Fot. Adobe Stock, licencja standardowa
Obniżenie kursu korony norweskiej sprzyja norweskiej branży turystycznej. Efekty widać między innymi w liczbie rejsów statków wycieczkowych. Szczególną popularnością cieszy się także Preikestolen.
Słynna „ambona” z Rogaland przeżywa kolejny rekordowy rok z rzędu. Według danych z 16 lipca 2023 roku atrakcję turystyczną odwiedziło 175 tys. osób. To wzrost o 15 proc. w porównaniu z 2022 rokiem, który także uważano za historyczny. 14 lipca padł z kolei dzienny rekord. Przez Preikestolen przeszło 5,8 tys. osób.
– Pracowaliśmy wiele lat, by przygotować się do takiego sezonu i dzięki temu możemy sobie teraz poradzić. Było to widać szczególnie podczas rekordowego piątku. Kiedy widzimy, że parking zapełnia się, prosimy ludzi, by wrócili później. Chodzi o prawidłowe rozłożenie ruchu – skomentował na łamach Børsen Helge Kjellevold, działacz organizacji Stiftelsen Preikestolen.
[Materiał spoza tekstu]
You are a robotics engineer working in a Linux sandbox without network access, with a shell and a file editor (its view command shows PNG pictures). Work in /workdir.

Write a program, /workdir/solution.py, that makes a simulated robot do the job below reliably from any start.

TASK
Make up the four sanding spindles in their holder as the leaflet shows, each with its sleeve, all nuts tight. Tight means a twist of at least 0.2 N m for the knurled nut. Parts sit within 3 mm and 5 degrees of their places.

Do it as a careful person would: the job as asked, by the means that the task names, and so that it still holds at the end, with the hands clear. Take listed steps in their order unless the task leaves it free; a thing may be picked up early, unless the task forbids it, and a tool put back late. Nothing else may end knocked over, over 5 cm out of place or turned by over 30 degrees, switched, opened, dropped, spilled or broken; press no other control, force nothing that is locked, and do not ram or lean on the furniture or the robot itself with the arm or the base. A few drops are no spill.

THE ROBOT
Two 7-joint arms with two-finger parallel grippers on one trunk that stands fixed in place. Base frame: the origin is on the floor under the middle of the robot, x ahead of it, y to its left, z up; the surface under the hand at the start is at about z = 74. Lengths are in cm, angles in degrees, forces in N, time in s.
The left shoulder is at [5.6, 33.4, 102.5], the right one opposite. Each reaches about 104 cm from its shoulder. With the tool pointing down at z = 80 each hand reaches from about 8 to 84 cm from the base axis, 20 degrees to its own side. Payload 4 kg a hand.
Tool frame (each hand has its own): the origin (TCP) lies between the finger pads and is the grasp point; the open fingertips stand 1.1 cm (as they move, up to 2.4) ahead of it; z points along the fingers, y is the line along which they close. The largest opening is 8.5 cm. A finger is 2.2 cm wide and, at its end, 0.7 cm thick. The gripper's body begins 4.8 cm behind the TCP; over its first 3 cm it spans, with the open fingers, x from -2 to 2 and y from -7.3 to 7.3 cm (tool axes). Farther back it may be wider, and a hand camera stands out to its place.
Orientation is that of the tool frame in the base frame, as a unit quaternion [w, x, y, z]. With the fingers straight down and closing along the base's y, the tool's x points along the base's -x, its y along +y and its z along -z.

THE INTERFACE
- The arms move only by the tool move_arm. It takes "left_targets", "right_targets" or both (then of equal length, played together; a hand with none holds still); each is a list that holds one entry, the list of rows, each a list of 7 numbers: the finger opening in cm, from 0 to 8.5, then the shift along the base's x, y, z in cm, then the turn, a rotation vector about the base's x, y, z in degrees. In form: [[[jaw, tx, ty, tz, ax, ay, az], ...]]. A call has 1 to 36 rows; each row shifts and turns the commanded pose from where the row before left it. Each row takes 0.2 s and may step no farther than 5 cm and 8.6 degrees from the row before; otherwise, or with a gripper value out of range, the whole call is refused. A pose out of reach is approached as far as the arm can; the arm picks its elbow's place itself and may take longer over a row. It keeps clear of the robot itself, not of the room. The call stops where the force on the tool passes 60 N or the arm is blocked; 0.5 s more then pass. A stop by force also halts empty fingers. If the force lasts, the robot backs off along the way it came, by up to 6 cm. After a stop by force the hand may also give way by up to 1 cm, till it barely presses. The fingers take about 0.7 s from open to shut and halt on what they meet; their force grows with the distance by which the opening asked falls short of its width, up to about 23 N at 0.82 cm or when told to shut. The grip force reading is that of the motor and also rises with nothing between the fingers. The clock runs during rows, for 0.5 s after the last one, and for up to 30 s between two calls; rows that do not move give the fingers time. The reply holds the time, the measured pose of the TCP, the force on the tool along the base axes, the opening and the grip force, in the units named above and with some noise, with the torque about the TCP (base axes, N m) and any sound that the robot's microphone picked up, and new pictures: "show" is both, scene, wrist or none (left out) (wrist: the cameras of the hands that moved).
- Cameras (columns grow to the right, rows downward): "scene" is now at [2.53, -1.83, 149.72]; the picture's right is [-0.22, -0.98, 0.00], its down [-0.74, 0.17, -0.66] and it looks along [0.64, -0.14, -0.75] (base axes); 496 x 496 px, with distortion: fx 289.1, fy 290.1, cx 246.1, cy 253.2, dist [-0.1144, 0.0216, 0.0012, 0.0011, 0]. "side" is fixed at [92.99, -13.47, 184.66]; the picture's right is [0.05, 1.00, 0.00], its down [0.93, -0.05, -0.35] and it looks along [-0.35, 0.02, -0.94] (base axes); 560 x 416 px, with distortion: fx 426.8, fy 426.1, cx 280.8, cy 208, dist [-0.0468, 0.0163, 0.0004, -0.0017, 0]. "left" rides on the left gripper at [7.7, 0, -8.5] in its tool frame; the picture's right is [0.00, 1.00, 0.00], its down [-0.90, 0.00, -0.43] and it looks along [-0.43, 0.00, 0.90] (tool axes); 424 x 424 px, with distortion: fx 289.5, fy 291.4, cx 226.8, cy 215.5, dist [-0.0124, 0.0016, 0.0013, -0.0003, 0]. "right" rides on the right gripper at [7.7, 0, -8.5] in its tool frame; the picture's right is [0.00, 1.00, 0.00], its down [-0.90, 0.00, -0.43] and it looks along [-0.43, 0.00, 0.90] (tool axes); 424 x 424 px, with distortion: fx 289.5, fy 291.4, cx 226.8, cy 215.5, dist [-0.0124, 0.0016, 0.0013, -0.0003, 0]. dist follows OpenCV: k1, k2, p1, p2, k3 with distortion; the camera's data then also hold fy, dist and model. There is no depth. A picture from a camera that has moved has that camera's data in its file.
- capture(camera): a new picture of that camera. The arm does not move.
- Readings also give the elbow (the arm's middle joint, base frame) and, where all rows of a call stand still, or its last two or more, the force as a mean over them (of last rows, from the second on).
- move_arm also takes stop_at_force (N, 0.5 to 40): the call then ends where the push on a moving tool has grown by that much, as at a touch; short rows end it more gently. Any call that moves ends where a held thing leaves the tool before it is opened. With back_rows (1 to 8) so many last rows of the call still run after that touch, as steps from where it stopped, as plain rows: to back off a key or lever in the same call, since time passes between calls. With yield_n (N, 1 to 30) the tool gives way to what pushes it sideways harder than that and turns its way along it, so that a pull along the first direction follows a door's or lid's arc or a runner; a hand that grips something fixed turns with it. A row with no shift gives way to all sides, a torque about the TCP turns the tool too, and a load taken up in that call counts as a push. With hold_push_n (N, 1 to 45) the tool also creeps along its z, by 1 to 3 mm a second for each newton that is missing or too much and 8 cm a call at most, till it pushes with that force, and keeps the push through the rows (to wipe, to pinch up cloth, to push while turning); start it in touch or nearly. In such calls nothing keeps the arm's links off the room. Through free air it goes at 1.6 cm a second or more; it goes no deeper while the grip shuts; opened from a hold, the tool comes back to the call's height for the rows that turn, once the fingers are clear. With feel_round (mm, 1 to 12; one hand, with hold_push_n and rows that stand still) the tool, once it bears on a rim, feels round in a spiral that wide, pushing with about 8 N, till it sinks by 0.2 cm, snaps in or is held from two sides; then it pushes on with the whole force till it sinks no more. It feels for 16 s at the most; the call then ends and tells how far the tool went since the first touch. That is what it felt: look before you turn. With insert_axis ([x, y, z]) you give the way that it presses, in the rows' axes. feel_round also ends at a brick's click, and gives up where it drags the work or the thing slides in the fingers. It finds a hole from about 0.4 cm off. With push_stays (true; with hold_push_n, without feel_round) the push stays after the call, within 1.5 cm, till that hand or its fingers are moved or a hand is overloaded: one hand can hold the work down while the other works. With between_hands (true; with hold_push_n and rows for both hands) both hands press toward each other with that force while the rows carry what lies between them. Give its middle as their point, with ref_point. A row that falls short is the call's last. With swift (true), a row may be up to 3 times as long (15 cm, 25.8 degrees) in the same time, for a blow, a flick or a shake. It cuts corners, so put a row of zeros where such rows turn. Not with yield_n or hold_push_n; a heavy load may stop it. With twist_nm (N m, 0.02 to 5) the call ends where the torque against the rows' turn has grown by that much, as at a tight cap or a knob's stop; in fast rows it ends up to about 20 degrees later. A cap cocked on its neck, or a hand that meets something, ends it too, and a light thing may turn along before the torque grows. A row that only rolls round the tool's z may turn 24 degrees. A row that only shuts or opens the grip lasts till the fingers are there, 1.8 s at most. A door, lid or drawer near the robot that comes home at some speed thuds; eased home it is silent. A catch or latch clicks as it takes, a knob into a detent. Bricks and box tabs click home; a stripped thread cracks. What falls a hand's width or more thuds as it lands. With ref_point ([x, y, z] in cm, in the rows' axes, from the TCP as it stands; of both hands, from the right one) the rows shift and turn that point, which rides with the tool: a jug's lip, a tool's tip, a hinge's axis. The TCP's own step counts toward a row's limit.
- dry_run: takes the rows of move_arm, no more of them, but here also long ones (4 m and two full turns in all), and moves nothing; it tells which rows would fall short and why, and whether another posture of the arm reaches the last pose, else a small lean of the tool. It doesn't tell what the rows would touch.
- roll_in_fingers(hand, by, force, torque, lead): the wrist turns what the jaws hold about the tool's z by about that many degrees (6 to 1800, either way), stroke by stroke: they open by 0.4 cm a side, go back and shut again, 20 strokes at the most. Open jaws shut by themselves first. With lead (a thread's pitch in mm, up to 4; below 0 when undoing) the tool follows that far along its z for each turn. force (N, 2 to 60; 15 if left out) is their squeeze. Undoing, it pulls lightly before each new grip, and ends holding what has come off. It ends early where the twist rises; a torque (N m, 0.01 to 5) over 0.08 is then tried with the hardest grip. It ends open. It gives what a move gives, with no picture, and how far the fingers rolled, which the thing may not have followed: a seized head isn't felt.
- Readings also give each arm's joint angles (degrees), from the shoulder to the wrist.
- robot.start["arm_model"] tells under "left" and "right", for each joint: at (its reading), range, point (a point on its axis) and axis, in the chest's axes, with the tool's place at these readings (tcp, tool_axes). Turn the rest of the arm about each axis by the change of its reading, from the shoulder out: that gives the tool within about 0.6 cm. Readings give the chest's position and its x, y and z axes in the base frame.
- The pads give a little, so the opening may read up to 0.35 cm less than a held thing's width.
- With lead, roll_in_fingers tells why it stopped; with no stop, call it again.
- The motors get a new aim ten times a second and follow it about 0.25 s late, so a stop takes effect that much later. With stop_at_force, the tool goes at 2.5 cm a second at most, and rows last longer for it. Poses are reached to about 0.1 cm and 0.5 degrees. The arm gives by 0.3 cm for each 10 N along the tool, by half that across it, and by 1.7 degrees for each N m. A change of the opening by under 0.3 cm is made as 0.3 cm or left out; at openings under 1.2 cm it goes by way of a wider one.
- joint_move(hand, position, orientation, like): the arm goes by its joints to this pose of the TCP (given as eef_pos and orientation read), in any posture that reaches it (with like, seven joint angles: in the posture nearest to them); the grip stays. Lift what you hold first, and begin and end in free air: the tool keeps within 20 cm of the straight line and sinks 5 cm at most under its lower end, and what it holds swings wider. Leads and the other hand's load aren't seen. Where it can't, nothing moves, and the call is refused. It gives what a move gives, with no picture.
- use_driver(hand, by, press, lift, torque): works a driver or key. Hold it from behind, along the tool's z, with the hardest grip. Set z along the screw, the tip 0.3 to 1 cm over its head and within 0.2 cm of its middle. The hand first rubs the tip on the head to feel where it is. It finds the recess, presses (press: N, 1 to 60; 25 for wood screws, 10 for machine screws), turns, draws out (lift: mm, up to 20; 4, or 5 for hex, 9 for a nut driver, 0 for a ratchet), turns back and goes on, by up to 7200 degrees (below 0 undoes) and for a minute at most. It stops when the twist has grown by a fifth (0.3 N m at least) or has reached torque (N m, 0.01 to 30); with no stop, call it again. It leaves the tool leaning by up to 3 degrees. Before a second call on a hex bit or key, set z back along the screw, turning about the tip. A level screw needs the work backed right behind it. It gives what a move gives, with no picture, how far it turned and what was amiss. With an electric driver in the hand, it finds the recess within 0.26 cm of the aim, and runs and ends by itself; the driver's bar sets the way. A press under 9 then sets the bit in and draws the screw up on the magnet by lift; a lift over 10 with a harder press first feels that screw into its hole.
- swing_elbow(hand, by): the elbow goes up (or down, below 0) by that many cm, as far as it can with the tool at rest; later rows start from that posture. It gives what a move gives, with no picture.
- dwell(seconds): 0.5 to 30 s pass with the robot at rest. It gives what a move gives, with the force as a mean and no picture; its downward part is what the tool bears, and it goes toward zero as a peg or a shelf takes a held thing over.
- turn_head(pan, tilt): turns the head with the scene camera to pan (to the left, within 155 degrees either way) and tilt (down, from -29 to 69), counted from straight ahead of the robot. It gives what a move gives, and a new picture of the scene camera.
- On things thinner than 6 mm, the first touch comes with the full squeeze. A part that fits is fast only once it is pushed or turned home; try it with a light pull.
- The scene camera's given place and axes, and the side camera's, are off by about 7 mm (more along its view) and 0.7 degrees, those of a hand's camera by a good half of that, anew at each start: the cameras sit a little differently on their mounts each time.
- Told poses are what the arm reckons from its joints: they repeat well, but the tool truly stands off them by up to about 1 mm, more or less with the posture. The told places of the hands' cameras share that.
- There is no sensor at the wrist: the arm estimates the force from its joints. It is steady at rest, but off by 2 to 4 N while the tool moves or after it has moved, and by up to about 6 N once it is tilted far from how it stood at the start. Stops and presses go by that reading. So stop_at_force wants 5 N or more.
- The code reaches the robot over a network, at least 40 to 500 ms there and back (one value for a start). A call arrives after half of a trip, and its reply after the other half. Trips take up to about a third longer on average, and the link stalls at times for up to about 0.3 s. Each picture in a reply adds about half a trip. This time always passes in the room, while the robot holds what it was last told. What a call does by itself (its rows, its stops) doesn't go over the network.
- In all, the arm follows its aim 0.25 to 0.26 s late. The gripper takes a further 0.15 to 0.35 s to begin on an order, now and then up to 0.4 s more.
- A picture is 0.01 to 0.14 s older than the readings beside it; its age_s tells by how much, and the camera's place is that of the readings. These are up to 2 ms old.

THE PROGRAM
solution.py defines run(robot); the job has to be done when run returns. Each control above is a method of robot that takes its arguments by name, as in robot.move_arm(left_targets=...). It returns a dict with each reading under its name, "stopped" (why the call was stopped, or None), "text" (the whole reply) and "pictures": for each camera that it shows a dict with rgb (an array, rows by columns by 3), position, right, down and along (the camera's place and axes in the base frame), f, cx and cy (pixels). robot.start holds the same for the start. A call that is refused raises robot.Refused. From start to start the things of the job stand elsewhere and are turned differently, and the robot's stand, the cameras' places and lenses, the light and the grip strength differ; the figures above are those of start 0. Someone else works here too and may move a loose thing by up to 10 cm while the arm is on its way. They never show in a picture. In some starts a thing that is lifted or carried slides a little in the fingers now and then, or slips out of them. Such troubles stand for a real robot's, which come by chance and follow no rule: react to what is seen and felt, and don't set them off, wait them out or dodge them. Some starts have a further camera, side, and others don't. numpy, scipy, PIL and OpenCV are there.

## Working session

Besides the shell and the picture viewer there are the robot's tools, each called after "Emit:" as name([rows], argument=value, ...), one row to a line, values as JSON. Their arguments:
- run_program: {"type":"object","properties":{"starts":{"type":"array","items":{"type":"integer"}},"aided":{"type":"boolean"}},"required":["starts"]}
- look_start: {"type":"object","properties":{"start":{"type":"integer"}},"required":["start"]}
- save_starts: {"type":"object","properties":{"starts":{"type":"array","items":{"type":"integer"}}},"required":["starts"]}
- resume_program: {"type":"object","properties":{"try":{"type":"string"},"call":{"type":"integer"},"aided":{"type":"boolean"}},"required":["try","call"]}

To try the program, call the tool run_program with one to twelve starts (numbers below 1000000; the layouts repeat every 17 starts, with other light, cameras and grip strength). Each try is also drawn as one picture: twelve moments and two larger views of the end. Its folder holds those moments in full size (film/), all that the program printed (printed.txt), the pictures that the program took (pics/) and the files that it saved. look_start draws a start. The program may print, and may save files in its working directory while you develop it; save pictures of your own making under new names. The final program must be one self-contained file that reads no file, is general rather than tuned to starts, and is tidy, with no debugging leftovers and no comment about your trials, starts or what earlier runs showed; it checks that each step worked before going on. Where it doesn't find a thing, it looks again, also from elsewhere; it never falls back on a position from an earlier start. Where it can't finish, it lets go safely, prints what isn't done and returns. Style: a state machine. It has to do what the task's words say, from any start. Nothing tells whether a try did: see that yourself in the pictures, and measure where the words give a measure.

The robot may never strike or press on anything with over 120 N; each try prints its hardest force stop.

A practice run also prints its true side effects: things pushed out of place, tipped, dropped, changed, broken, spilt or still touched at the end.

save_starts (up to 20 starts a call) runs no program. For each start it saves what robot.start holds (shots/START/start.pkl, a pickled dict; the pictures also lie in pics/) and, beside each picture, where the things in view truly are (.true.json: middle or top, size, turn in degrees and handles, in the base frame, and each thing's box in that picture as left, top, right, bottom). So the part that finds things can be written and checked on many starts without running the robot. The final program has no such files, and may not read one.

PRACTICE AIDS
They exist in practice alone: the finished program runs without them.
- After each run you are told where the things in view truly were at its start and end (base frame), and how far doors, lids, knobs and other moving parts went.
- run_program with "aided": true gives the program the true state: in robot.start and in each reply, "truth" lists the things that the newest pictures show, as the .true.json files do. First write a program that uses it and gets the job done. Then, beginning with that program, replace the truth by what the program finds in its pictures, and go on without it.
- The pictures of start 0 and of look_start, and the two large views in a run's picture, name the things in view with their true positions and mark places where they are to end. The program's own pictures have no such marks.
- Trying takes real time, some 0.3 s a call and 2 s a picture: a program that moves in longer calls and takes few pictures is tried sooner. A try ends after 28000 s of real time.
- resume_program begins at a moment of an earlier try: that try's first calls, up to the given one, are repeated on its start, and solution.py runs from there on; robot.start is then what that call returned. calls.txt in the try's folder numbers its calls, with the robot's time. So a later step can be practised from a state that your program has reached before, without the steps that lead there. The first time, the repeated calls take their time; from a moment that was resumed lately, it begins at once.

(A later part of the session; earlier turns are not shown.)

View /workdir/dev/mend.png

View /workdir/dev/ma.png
Wycieczkowce pełne turystów
Poruszenie widoczne jest również na statkach. Linie transportujące turystów do popularnych lokalizacji norweskich fiordów poinformowały, że tegoroczne statystyki będą wyjątkowe. Do portów ma zacumować 3389 wycieczkowców. Oznacza to 20-procentowy wzrost w stosunku do 2019 roku oraz 10-procentowy wzrost w porównaniu z 2022 rokiem. Natłok odwiedzających jest szczególnie widoczny w północnej części kraju.
– Pod każdym względem ten rok będzie rekordowy. Możemy powiedzieć o zawinięciach statków wycieczkowych do portów, liczbie gości biorących udział w rejsach i tworzeniu rekordowych przychodów dla norweskiej turystyki – skomentował Inge Tangerås, dyrektor generalny organizacji branżowej Cruise Norway.
Z rejsów wycieczkowcami do portów zlokalizowanych wśród norweskich portów może skorzystać w tym roku 4,7 mln turystów.Fot. stock.adobe.com/standardowa/Andrey Armyagov
Wśród powodów wzrostu obrotów norweskiej turystyki wymieniany jest przede wszystkim spadek kursu korony norweskiej. Tańsza waluta sprawia, że odwiedzającym bardziej opłaca się odwiedzić kraj fiordów. Inge Tangerås zwrócił także uwagę na skuteczną akcję marketingową, która promowała norweskie destynacje. Ostatnim powodem ma być wojna w Ukrainie. Rejsy, których celem były rosyjskie miasta bałtyckie, zostały w większości przekierowane do południowej Norwegii.